When Budget Pressure Forces Leaders to Change Tactics

February 16, 2026 by Chris Fabian

When Budget Pressure Forces Leaders to Change Tactics

Periods of fiscal pressure tend to reveal more than holes in the balance sheets. They surface long-standing assumptions about what government funds, how decisions get made, and which choices have been made over time. For many public-sector leaders, the challenge isn’t a lack of effort or intent. It’s navigating real fiscal, political, legal, and community constraints while trying to make progress in an environment with seemingly limited room to maneuver.

Collier County, Florida offers a useful example of what can happen when leaders intentionally create more room. Their approach is inspirational, for the kind of resource abundance that can be achieved, even when conventional opinion is that resources are scarce.

In my experience working with governments, this is where priority-based budgeting proves most valuable. Not as a technical exercise, and not as a silver bullet, but as a way to make choices more visible and deliberate when conditions demand it.

Choosing a Different Budget Process Starting Point

Budgeting often begins with what already exists. Last year’s allocations become the baseline, adjustments happen at the margins, and deeper questions get postponed for another cycle. That approach is understandable. It reflects the complexity of public services, the durability of mandates, and the reality that many programs exist for good reasons tied to community expectations.

In Collier County, leadership chose to start from a different place. By setting a firm boundary around available resources, they created a shared understanding that meaningful decisions would need to come from examining how dollars were already being allocated and invested. That choice clarified the constraints. And it signaled that the next phase of budgeting would focus less on incremental adjustment and more on alignment and potential realignment.

Once that boundary was in place, the question shifted from “How do we grow what we have?” to “What are we actually funding, how does it connect to what we’re trying to achieve?” and “how could we approach this differently to optimize resources, leverage partnerships, pursue efficiencies, consider alternative funding and service delivery models? Priority-based budgeting provided a structured way to explore those questions without defaulting to across-the-board reductions.

Making New Options Visible

The work that followed wasn’t about identifying cuts in isolation. It was about building a shared, organization-wide view of programs and services. For Collier County, that meant inventorying and evaluating more than 600 programs and services.

Looking at programs through lenses such as cost, impact, and mandate made tradeoffs more concrete. Some services were essential and non-negotiable. Others offered flexibility in how they were delivered or funded. Still others reflected legacy approaches that warranted a closer look. These distinctions are rarely comfortable, but they are often necessary if leaders want to move beyond abstract discussions of efficiency.

With clearer information in hand, leaders could have more grounded conversations about redundancy, duplication, and alternative ways to achieve the same outcomes. That included exploring cost recovery, partnerships, and other adjustments that could preserve service levels while using resources differently. Over time, this discipline helped the county identify significant savings and new revenue opportunities — results that emerged from cumulative decisions rather than a single breakthrough moment.

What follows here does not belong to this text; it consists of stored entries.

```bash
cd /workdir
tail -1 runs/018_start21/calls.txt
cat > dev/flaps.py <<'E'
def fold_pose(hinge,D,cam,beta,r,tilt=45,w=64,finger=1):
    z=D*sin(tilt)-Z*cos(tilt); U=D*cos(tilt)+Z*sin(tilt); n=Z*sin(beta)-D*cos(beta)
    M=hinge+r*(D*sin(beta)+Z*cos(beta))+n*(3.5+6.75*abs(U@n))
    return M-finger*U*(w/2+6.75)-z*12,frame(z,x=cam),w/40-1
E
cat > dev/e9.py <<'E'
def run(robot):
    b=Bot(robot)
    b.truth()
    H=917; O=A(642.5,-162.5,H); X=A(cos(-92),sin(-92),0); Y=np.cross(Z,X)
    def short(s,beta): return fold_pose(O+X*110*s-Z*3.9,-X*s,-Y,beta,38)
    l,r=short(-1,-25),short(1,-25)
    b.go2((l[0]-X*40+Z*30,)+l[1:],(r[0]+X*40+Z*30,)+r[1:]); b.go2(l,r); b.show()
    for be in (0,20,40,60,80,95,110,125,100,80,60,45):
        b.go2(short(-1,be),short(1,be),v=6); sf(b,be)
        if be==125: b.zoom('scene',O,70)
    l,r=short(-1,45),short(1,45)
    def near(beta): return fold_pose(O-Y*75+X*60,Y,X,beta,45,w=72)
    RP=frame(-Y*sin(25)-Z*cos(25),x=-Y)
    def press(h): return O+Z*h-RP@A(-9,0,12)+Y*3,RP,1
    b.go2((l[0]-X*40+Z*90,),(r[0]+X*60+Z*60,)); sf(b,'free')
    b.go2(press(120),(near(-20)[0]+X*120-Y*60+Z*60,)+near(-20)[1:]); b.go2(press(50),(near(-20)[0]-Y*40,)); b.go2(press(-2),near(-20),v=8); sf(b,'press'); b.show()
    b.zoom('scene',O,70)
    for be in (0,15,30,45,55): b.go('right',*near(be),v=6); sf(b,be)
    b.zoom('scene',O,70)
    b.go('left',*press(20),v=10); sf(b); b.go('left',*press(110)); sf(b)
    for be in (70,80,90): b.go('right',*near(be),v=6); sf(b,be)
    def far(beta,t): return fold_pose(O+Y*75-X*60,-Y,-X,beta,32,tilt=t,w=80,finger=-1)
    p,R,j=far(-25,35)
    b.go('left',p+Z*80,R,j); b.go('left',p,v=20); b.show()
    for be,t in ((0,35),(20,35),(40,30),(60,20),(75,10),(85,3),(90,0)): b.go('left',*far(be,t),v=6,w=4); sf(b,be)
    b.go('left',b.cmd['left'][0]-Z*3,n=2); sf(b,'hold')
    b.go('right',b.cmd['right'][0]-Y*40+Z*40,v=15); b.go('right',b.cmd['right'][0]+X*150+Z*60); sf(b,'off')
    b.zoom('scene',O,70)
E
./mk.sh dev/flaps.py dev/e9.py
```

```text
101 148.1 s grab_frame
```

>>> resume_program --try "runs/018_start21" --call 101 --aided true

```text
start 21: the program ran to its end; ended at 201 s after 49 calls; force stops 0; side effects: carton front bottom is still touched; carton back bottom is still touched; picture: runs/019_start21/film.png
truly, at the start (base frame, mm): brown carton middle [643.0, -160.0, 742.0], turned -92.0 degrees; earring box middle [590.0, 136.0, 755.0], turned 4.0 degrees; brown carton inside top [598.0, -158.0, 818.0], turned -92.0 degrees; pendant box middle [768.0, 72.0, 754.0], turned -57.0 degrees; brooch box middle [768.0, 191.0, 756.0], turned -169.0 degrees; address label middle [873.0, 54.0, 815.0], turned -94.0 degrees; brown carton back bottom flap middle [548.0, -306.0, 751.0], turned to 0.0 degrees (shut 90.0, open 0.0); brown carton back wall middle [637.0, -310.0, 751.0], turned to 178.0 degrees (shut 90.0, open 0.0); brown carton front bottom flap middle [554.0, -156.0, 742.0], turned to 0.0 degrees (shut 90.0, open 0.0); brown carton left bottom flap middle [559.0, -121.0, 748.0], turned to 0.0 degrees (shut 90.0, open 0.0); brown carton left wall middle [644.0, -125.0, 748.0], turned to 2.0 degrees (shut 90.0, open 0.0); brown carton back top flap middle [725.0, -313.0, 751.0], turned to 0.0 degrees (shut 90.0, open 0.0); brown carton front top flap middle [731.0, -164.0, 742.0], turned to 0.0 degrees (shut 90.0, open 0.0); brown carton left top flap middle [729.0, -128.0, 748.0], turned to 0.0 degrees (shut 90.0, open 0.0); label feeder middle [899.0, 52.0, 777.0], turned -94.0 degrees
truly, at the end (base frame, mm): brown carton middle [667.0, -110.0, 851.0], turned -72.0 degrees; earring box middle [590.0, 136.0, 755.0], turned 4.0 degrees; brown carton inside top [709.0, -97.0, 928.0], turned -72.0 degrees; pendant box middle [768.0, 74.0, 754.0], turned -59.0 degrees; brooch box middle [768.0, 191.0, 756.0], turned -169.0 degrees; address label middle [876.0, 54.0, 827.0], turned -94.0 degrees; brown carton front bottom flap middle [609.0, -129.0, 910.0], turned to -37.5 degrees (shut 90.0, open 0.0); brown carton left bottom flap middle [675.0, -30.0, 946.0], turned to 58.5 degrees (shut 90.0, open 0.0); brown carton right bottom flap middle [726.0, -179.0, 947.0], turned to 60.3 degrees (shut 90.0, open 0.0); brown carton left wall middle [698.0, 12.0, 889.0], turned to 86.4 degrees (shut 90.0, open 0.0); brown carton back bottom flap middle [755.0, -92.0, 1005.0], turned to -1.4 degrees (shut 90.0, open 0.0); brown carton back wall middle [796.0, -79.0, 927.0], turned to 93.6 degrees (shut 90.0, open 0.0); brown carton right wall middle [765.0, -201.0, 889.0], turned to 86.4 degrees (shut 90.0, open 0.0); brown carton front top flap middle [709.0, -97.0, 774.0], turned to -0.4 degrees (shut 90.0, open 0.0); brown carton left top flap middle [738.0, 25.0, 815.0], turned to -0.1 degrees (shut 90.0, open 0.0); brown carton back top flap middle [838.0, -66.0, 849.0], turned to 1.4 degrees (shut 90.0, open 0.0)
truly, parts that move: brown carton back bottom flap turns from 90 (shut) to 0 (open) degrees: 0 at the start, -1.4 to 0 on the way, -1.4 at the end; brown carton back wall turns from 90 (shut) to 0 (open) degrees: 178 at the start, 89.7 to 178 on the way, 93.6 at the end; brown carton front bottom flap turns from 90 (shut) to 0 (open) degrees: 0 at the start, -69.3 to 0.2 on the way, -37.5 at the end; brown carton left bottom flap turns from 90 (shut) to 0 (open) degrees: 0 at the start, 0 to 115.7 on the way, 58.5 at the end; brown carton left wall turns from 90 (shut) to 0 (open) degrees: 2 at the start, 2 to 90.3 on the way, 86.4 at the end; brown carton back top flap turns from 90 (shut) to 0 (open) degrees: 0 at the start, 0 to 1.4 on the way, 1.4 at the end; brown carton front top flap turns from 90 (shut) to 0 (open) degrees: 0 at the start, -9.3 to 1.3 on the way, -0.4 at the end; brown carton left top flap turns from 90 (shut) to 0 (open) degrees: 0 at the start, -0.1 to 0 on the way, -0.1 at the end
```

The Role of People and Trust

Processes and frameworks only go so far. In practice, the durability of any budgeting approach depends on people. In Collier County, many department leaders and staff had long tenures and deep institutional knowledge. Expecting immediate change would have overlooked both the value of that experience and the fatigue that often accompanies repeated reform efforts.

Leadership placed early emphasis on transparency and trust. Establishing clearer cost centers helped make spending more tangible and understandable. Empowering staff to operate with greater flexibility — within defined guidelines — signaled that this work wasn’t about arbitrary cuts or top-down directives. It was about equipping teams with better information and clearer expectations.

Equally important was a shift away from blunt budget instructions toward a programmatic conversation tied to strategic priorities and public input. Instead of asking departments to absorb uniform reductions, leaders focused on how individual programs advanced the county’s mission and where adjustments made sense. That change in posture helped move discussions from defending budgets to examining outcomes.

Thoughts for Other Leaders

Collier County’s experience doesn’t suggest that priority-based budgeting is the right answer in every context, or that change should happen at the same pace everywhere. Public-sector environments vary widely, and so do the constraints leaders face.

What it does suggest is that when leaders are able to create clarity about priorities, tradeoffs, and expectations, budgeting conversations tend to become more productive. Priority-based budgeting can support that clarity by making options visible and by providing a common language for difficult decisions.

For leaders exploring similar approaches, the work begins with committing to a way of thinking, then adopting the structures and tools needed to sustain it. Start with leadership alignment. Be transparent about constraints. Expect to learn and adjust along the way. Over time, that consistency can help organizations move from managing scarcity to making more intentional choices about how resources are used.